My hubby is a good enough looking man, but his personality is a big turn off for me. I am a serious person and he is like a big 10 year old. He wants to crack jokes or make stupid comments all the time, and he expects me to respond. Being how I cannot respond in a nice way because i'm annoyed, he persues it and pushes it, and when I express my annoyance with it, he lashes out at me in defense. And when we go to kiss, at the very last second he'll do something stupid like make a goofy face or lick his lips, or shove his tongue into my mouth, and it inferiates me and turns me off. When he wants to cuddle he holds me tightly and won't let me go, and gropes at me, telling me that he has first rights to my body. He is extremely obnoxious and that is a huge turn off to me. He acts worse when he hasn't gotten any for a while, and of course he still doesn't get any because of how irritated I feel. I have tried to force myself to get intimate, or cuddle with him, but I end up feeling so combative on the inside that he does one little thing and I violently shove him away. My hubby really annoys me.

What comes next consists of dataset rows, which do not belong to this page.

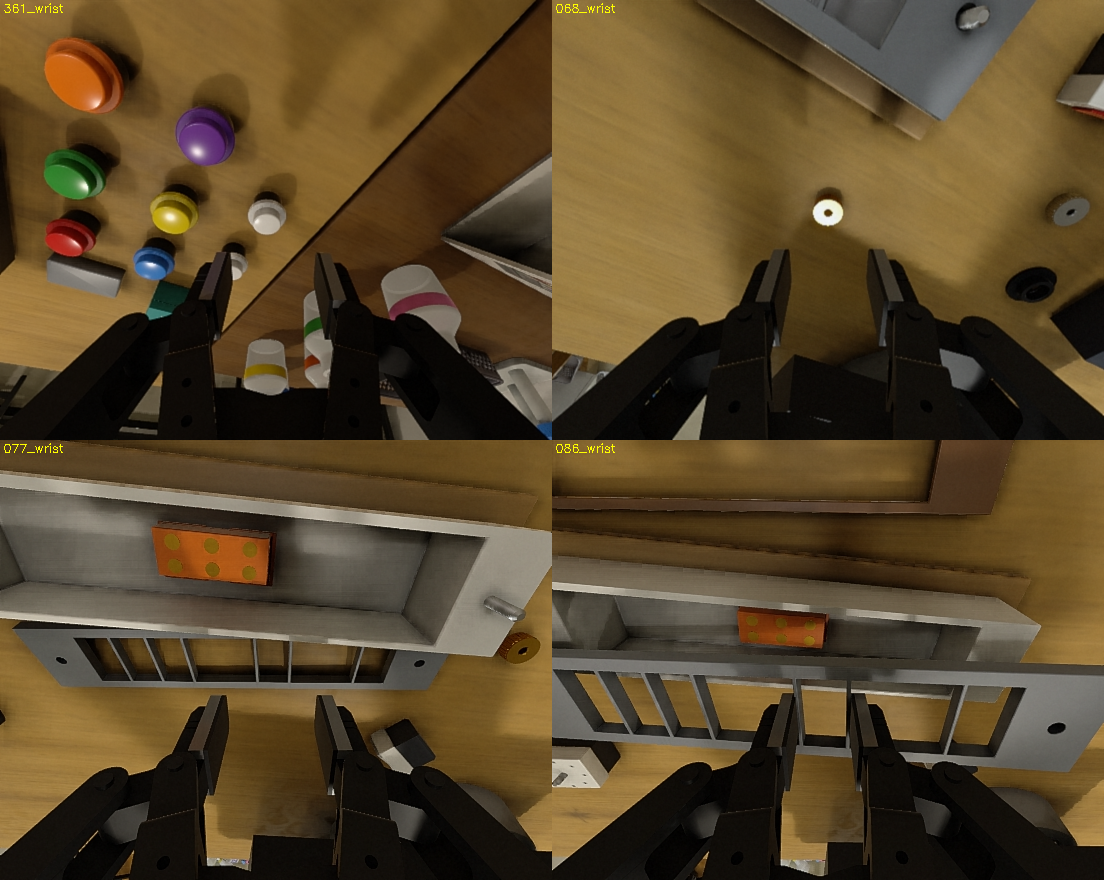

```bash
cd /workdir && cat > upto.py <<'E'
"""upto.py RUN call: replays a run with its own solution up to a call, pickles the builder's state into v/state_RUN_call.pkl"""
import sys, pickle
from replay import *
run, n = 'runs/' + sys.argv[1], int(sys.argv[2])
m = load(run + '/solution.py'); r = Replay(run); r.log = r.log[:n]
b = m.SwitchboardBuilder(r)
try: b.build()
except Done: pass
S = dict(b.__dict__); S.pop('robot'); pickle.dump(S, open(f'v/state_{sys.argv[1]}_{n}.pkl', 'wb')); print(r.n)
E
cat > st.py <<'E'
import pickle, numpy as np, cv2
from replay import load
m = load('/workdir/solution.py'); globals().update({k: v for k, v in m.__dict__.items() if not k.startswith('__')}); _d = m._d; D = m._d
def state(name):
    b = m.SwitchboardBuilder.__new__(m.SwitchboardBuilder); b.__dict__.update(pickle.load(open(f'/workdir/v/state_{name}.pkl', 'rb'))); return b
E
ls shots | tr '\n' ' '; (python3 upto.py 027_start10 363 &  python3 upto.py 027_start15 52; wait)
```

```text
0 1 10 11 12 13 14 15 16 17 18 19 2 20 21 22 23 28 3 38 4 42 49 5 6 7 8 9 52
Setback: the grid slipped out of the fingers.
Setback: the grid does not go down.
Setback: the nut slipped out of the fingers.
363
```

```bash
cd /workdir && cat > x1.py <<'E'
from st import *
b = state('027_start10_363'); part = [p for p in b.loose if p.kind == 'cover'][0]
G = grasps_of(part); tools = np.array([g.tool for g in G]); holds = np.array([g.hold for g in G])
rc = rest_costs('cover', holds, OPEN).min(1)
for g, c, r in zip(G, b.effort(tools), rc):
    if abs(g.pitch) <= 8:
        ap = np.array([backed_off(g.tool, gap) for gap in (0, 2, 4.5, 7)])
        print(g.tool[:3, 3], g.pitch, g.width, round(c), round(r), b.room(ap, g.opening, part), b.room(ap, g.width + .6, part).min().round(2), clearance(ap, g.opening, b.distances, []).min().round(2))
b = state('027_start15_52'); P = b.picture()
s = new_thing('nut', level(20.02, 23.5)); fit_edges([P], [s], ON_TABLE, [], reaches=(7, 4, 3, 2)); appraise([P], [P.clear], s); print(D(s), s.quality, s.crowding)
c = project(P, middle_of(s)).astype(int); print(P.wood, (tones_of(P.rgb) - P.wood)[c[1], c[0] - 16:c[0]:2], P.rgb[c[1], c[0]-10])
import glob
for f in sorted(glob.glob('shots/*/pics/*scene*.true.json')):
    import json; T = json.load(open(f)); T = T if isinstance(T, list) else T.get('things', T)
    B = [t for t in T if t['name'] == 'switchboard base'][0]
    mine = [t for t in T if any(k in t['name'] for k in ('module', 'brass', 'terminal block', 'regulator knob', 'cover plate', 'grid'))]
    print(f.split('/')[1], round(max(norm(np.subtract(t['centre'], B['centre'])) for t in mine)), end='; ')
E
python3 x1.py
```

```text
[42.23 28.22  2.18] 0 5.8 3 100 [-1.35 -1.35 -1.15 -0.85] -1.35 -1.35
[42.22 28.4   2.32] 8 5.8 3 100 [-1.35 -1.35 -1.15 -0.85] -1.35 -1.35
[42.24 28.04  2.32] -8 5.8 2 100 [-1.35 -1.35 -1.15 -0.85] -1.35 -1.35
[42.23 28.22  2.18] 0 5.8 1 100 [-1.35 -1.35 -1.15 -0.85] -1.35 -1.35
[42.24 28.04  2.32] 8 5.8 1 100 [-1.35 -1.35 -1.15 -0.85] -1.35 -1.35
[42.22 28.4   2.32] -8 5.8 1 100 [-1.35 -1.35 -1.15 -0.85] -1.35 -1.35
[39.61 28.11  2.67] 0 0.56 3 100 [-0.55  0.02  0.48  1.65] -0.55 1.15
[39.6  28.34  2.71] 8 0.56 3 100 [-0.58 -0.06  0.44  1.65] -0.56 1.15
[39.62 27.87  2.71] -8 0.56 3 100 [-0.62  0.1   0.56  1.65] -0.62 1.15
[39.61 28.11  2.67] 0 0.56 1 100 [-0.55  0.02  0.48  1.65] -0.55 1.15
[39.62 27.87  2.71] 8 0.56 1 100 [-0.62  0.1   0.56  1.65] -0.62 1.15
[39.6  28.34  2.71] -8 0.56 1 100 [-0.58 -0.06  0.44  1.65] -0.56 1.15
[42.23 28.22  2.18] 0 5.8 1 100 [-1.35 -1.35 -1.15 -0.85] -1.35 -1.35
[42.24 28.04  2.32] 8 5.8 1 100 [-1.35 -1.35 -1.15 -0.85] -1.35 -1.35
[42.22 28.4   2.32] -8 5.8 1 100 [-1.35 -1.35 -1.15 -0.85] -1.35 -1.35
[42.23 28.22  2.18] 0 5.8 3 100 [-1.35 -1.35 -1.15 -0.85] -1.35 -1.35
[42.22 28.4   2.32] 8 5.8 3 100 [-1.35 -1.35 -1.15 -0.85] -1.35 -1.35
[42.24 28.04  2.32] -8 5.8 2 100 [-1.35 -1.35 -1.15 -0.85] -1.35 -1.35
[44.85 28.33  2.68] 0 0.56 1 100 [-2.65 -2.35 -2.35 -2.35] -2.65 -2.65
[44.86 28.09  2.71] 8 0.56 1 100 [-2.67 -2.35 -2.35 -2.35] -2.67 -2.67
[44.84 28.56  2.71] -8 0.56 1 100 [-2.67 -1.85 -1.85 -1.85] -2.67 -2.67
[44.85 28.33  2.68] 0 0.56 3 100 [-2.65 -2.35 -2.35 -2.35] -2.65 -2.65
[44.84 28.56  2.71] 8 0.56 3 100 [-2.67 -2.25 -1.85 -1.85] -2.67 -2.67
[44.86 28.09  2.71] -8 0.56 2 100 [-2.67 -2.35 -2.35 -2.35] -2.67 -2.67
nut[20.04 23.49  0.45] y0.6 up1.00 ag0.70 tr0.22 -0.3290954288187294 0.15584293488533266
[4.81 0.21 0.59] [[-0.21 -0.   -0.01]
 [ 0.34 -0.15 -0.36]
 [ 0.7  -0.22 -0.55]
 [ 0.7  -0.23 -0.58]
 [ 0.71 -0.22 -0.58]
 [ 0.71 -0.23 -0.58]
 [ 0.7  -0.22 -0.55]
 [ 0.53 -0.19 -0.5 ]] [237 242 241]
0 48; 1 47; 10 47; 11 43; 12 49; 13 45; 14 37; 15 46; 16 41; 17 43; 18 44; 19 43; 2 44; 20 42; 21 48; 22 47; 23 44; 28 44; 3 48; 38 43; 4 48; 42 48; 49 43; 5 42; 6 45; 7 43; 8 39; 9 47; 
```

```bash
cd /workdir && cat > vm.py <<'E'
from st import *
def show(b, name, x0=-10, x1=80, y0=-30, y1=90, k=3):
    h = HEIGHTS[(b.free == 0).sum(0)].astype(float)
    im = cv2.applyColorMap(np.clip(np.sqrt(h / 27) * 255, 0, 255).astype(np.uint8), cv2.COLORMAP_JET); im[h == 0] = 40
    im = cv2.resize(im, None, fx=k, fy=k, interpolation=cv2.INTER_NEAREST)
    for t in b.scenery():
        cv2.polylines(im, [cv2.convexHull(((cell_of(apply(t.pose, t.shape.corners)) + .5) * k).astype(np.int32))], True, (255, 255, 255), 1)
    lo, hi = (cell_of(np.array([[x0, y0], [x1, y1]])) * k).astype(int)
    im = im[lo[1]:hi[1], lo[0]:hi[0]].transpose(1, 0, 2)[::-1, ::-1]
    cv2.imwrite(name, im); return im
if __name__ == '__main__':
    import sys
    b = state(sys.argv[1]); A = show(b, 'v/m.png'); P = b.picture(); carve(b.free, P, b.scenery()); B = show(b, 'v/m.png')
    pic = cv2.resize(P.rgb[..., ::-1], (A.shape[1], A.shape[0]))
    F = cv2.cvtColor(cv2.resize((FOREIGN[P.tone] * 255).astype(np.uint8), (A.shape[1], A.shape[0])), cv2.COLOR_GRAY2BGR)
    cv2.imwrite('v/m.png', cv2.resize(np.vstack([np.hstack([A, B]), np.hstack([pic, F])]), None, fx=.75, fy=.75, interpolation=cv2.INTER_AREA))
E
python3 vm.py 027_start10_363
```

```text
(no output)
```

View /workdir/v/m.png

I already know some of you are going to ask or say "have you talked to him about it.... you should talk about things and work things out". Well, trust me, I have talked to him about it, and I still talk and talk and talk to him about it. We went to counseling for a short while and I brought it up there. Occassionally he will work on it, like me with my meanness, it's not easy or natural for him to change the way he behaves. Yet, lately he doesn't care. Then he whines saying "you don't love me, I need affection... blah blah blah". And a lot of times when I bring it up or say something about it he becomes obnoxiously defensive saying "you just need to accept me for who I am".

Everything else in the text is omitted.